Tricycle Theatre, London, 14 September - 21 October 2006
cast list
Jenny Jules
Karl Collins
directed by
Indhu Rubasingham
From Fifth Avenue to Skid Row, Fabulation charts the fall of Undine, a New York PR diva, who is forced to return to her family in Brooklyn after her husband, the unctuous Argentine, Hervé leaves her penniless and pregnant.
This riches to rags cautionary tale, returning after its sell out success at the Tricycle earlier this year, follows Undine Barnes Calles, a buppie ( black yuppie) as she swaps Gucci for the ghetto when Herve absconds with all her cash. Imagine how Ab Fab's Eddie would handle being turfed out by the bailiffs and you can surmise how Undine handles loosing her black bourgeoisie status.
Undine - real name Sharona Watkins - is a vainglorious, social climber, even claiming her family are dead rather than face up to her roots and it is impossible not to revel in her comeuppance as she is arrested for heroin possession, does battle with social services, ends up in rehab as part of a court order and faces the prospect of being a single mum.
Playwright Lynne Nottage trots out a comedy troupe of stereotypes; home girls from the block, the gangsta rapper ex and the ditzy PR, to make sure the laughter always flows. But the best and most incongruous character is the crack addicted Grandma, who's barking demands: "Gimme my Works," and "I need smack and I need it now!" left the woman next to me agog.

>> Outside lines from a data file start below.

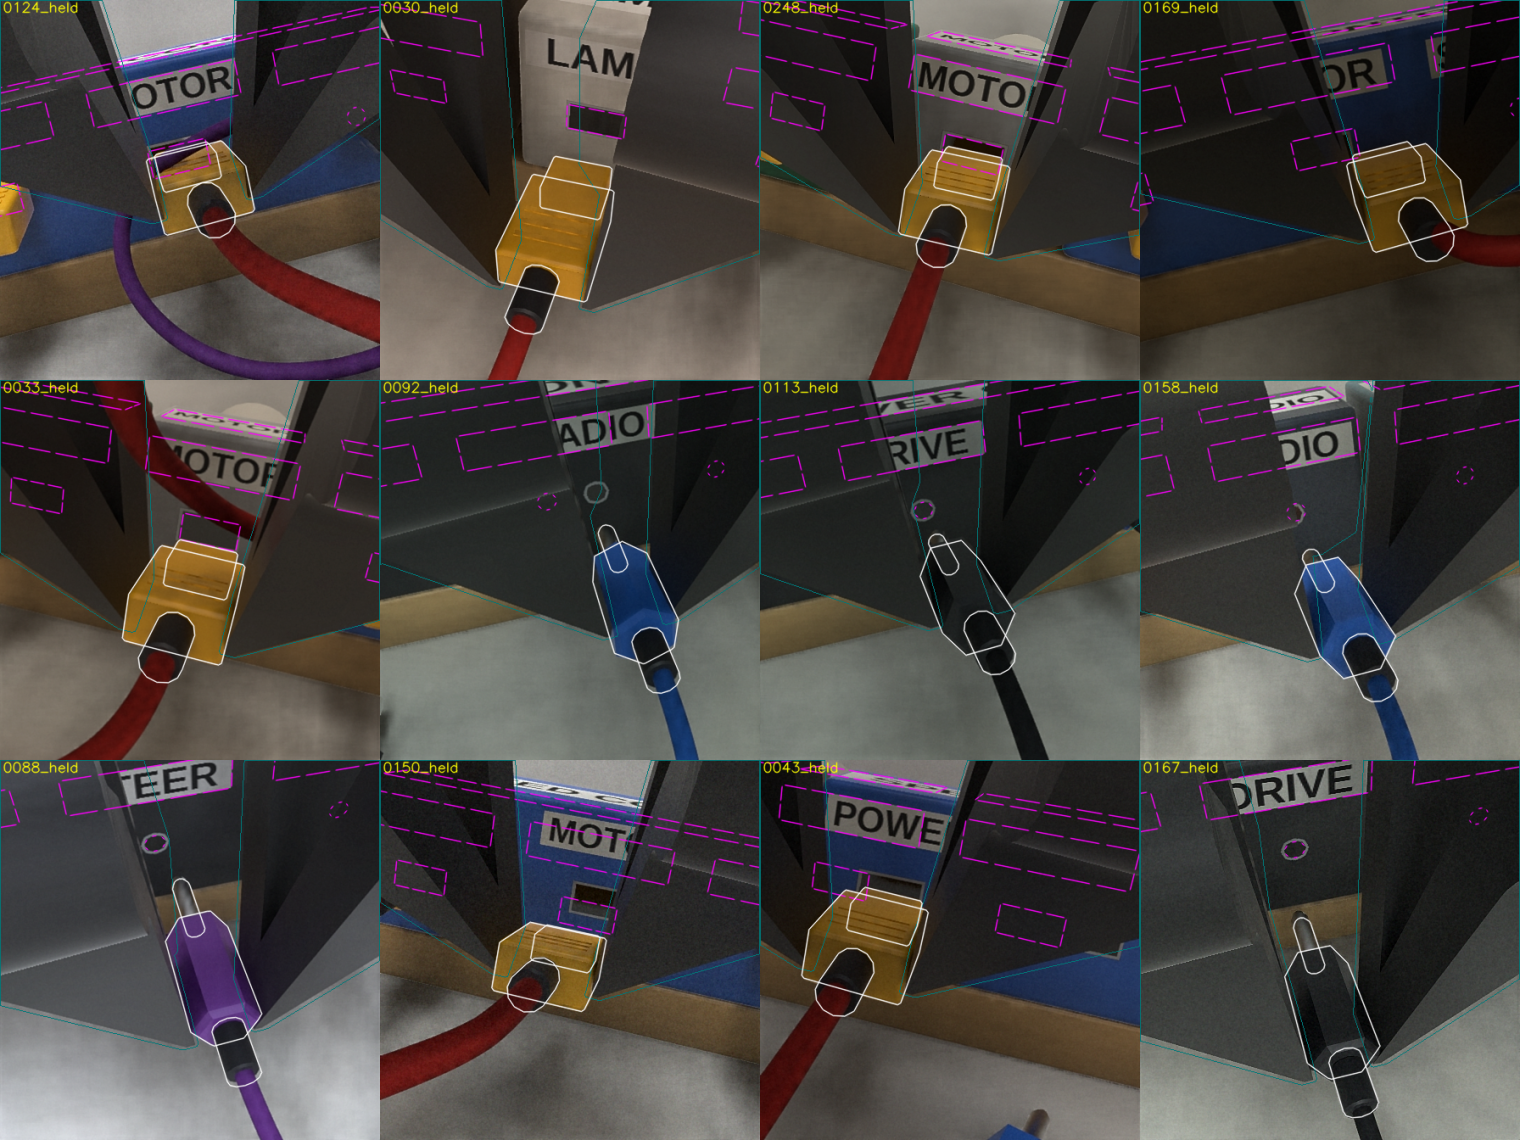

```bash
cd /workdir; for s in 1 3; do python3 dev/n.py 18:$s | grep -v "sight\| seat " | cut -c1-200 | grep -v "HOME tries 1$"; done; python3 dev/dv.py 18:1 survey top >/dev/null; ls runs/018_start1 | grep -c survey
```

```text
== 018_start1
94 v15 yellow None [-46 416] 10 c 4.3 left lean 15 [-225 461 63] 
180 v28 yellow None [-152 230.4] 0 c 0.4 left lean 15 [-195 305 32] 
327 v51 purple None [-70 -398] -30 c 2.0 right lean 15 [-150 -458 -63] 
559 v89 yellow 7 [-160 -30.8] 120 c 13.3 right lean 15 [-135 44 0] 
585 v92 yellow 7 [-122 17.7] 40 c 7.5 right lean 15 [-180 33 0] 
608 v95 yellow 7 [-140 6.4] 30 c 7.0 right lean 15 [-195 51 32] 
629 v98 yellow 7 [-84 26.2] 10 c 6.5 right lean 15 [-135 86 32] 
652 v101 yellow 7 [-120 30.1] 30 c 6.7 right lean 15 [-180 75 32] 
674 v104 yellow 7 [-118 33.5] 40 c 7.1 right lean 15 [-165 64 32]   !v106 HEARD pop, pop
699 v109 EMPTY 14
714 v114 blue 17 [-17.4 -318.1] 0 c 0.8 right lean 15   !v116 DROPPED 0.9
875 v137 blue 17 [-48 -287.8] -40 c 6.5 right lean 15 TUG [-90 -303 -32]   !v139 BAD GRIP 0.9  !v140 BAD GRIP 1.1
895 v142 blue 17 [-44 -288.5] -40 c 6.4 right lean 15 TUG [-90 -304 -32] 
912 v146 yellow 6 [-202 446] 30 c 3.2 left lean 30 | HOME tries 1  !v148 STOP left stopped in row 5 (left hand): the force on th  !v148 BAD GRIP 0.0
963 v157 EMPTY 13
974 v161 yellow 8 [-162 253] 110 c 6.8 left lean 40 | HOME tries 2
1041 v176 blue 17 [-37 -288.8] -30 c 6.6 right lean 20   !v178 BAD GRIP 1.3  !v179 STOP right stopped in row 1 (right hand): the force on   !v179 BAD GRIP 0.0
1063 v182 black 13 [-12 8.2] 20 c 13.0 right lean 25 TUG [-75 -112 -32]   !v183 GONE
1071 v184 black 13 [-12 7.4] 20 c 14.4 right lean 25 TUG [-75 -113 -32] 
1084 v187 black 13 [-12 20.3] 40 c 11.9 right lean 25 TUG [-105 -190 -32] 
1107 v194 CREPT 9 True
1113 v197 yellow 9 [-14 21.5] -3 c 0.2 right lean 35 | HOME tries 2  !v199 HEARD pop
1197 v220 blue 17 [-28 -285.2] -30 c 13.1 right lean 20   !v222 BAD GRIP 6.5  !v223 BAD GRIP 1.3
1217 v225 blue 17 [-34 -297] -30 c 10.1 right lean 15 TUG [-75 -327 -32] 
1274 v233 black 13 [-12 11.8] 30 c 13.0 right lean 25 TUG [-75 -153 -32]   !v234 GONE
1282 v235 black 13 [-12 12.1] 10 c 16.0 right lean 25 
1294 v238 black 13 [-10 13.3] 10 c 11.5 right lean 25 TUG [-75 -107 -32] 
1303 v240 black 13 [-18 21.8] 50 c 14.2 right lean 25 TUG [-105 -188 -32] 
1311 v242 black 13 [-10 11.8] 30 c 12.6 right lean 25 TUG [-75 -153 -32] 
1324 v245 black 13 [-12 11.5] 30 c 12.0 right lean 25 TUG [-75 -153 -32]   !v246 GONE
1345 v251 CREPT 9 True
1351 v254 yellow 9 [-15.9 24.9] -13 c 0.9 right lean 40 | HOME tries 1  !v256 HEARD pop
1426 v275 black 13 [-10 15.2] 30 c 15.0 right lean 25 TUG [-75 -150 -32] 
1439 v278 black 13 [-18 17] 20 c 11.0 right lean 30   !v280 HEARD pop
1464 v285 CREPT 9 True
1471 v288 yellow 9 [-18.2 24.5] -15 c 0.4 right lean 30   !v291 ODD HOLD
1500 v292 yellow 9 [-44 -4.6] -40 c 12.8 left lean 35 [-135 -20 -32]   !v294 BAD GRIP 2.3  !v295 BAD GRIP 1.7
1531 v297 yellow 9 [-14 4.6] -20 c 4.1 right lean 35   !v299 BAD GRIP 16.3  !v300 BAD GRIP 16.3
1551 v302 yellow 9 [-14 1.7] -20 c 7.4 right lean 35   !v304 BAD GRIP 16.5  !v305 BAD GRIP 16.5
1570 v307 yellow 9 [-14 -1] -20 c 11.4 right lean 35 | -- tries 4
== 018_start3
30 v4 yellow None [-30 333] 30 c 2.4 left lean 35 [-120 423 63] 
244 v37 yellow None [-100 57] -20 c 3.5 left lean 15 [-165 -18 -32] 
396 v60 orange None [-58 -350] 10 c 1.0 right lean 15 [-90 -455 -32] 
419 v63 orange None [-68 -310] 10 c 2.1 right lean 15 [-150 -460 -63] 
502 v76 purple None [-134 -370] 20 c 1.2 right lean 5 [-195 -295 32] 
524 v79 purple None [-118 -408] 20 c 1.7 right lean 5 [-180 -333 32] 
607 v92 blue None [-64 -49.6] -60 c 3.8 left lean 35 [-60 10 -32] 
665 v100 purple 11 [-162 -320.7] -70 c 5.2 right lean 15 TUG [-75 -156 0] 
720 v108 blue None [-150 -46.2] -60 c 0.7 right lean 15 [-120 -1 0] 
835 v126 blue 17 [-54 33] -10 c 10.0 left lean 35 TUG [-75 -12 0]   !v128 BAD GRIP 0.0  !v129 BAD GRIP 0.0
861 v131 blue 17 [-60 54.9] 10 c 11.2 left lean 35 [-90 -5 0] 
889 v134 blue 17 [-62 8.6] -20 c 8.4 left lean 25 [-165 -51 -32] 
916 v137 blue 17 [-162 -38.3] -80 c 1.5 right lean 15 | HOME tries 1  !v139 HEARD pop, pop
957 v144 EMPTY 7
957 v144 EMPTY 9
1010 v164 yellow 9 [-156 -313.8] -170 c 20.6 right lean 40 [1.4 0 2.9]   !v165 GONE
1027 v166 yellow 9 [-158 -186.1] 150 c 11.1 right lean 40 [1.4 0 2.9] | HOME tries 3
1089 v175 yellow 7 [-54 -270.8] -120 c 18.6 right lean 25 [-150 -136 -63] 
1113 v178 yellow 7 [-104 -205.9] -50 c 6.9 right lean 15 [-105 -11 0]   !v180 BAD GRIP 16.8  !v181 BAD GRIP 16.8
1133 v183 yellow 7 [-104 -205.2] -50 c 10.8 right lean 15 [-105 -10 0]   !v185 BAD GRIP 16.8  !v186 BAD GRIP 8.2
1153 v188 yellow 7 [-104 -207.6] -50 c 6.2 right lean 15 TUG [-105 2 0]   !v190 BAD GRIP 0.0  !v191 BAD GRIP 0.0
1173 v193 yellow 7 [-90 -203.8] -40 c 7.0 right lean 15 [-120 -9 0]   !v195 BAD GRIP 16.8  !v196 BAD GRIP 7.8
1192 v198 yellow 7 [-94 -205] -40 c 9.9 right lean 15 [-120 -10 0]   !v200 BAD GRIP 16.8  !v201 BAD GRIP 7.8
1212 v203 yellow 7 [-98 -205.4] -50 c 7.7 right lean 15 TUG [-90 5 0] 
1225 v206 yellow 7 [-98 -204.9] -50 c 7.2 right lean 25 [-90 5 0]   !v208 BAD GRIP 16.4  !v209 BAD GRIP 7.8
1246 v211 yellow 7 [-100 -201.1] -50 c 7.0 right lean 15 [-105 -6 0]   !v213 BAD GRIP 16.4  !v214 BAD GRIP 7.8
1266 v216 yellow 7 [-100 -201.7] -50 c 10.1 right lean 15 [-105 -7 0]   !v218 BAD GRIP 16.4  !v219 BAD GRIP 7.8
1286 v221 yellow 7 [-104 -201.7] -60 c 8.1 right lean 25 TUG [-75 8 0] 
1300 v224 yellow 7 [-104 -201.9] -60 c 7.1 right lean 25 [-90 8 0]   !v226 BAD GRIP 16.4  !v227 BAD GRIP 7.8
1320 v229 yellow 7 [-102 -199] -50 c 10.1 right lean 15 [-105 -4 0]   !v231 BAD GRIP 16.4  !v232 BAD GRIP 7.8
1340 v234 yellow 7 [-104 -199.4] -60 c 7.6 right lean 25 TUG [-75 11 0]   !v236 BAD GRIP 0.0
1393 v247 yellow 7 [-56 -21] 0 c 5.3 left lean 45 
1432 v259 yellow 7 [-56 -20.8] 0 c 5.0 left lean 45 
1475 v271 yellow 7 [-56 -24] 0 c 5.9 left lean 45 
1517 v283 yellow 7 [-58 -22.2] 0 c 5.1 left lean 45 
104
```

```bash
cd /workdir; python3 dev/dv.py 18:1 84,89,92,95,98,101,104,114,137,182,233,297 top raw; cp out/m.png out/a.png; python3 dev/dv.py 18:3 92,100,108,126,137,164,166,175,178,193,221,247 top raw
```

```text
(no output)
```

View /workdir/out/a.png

What pushes Fabulation beyond soap opera melodrama and hysterical mocking satire is the way you are drawn in by the comedy only to be smacked by some depressing truths. As Undine battles with the inept social services, you glimpse the dire straits and Kafkaesque bureaucracy, that entrap people. Despair is everywhere in this production like when Flow, Undine's (possibly mad) Desert Storm Vet brother, meets a young black who has no idea who Nelson Mandela is, and it's there too in the words of the world weary Grandma who realises that age has brought her neither wisdom or peace and so chooses to escape her circumstances by shooting up. It's in these moments that the show's irreverent patina shatters, jarring the audience back into a reality where poverty and lack of opportunity just ain't funny.
Jenny Jules owns the stage as the highly strung, Undine, a savvy wisecracker, delivering all her audience asides with flair and panache, you also get the feeling that she loves the drama and spectacle of the crisis. She is truly magnificent in this role.

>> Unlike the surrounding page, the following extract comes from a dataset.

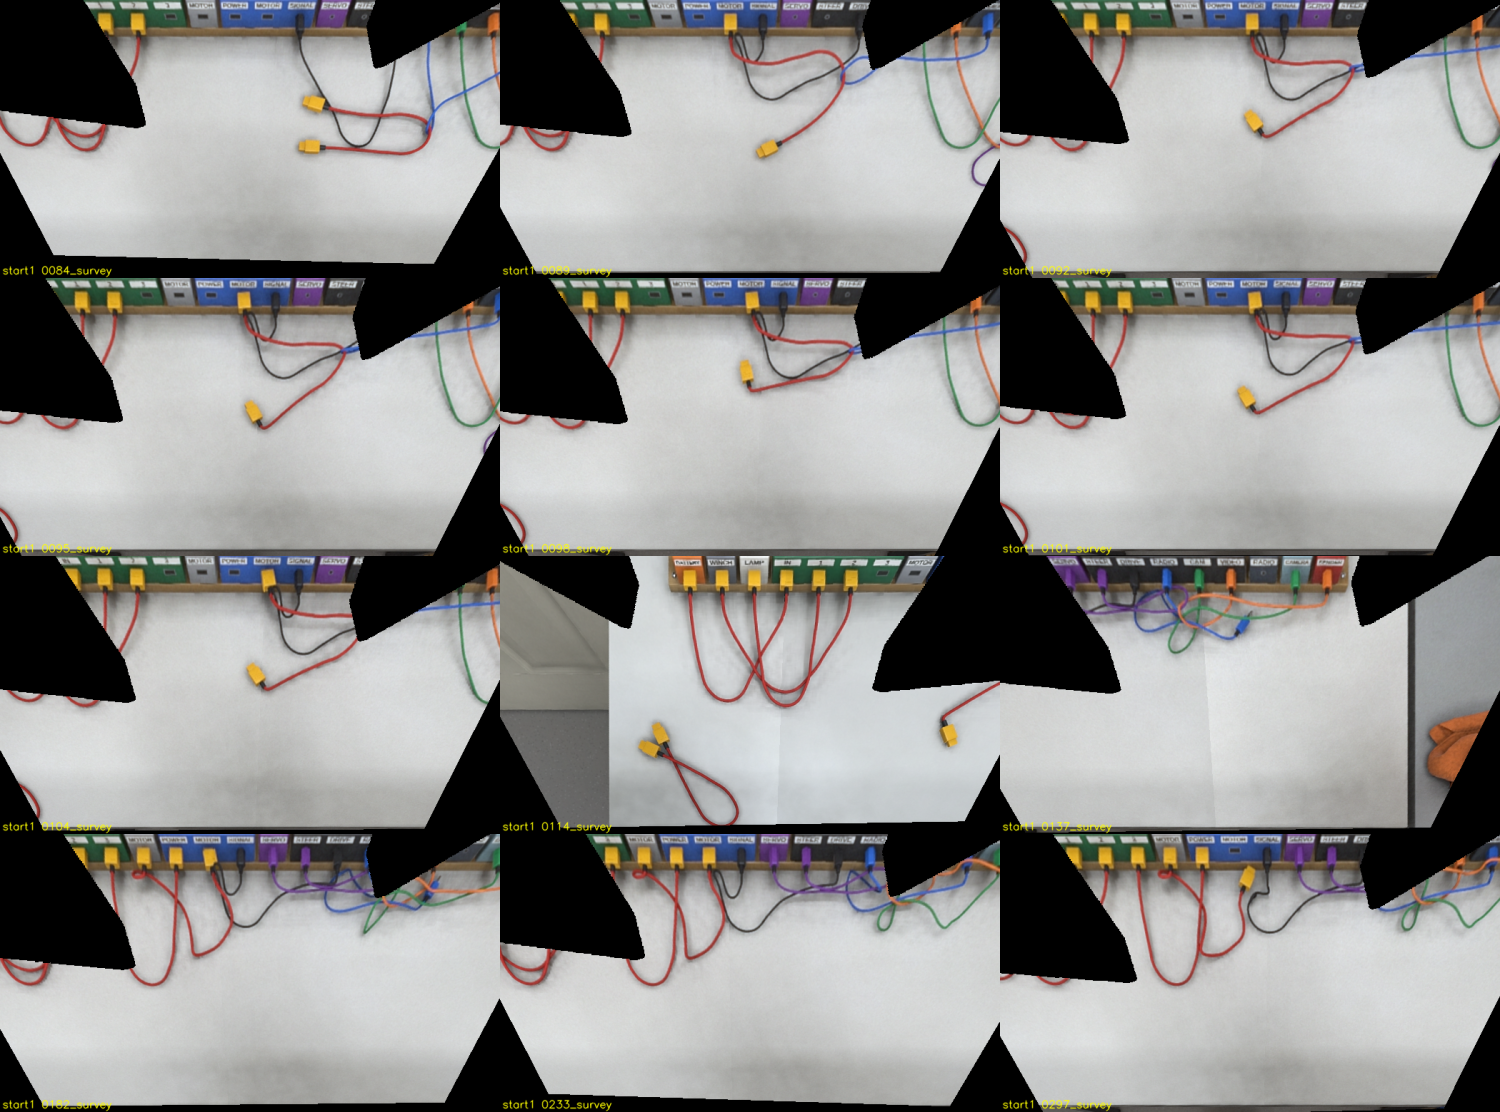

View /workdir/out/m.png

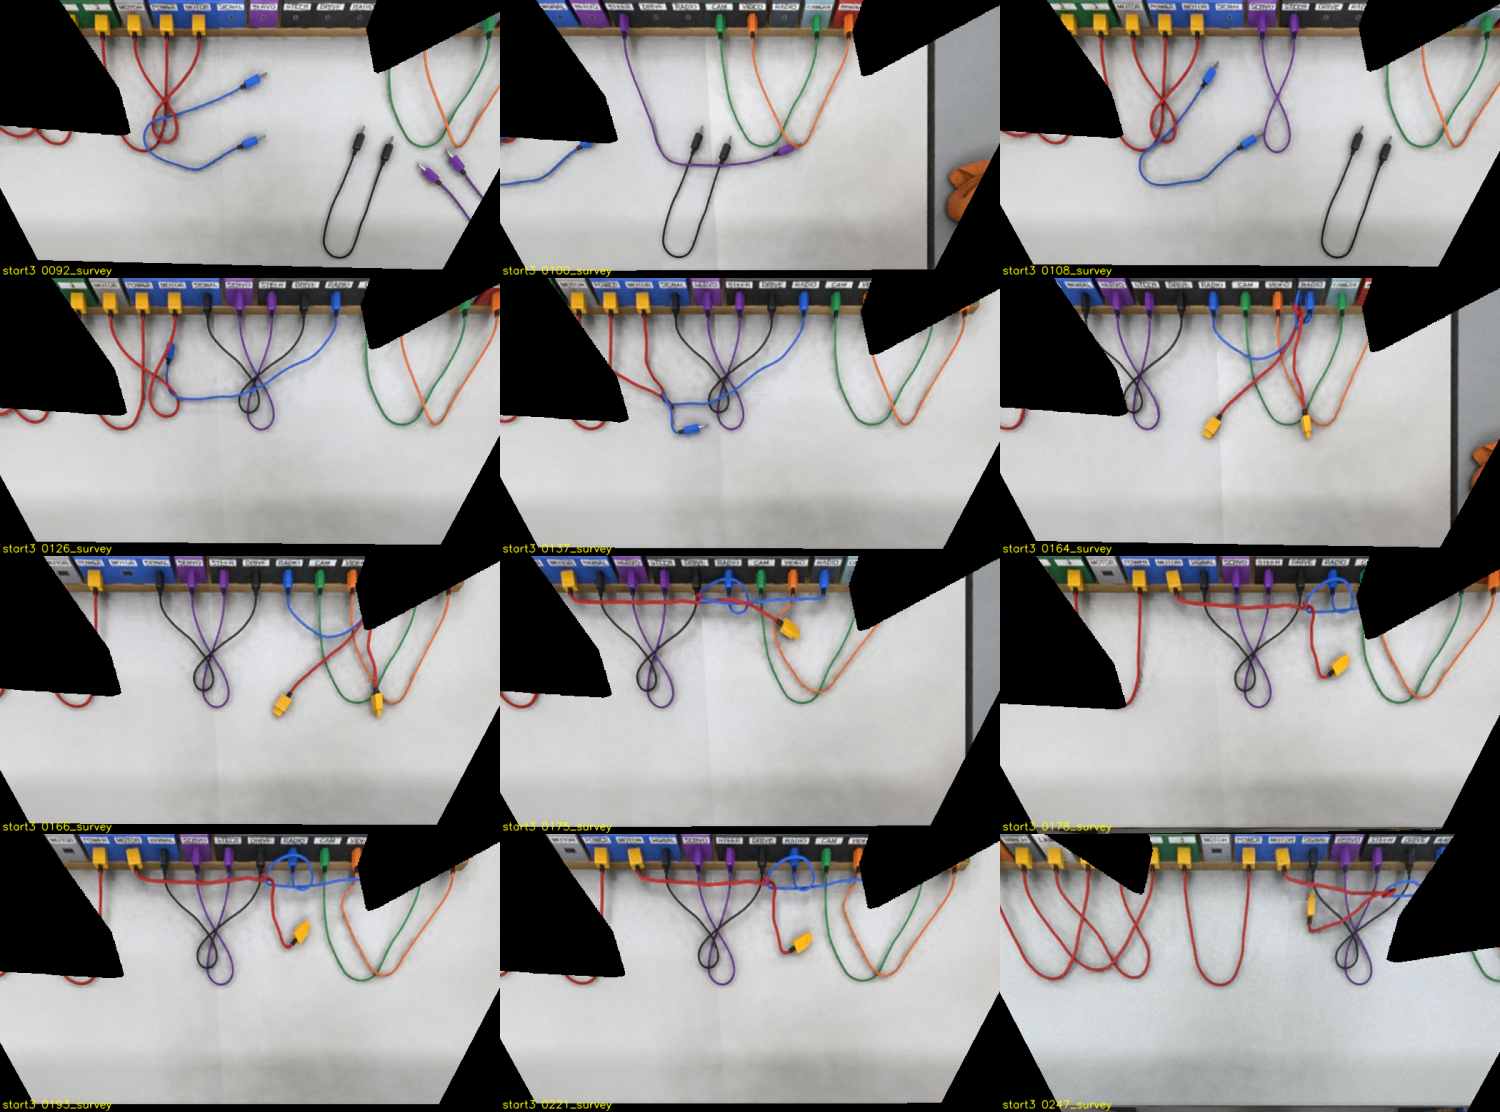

Karl Collin's Herve was the perfect pastiche; all slicked back hair, fiery temper and heavy accent. And watching him seduce Undine with a swift Tango is excruciating, but wildly entertaining. Clever casting also means Collin plays Guy, the sincere but dopey reformed addict Undine, the once thrusting termagant meets in drug rehab and finally falls for, giving this tale a happy, if schmaltzy and highly improbable ending
Fabulation - or The Re-education of Undine, as it's subtitled - is a rip-roaring, fast paced production, brimming with schadenfreude that had them hooting in the aisle as the snooty Undine comes undone. However it is the shards of dialogue revealing just how bleak life on the wrong side of the tracks is, and why you would go to extra-ordinary lengths to insulate yourself against it, that are the production's most insidious legacy.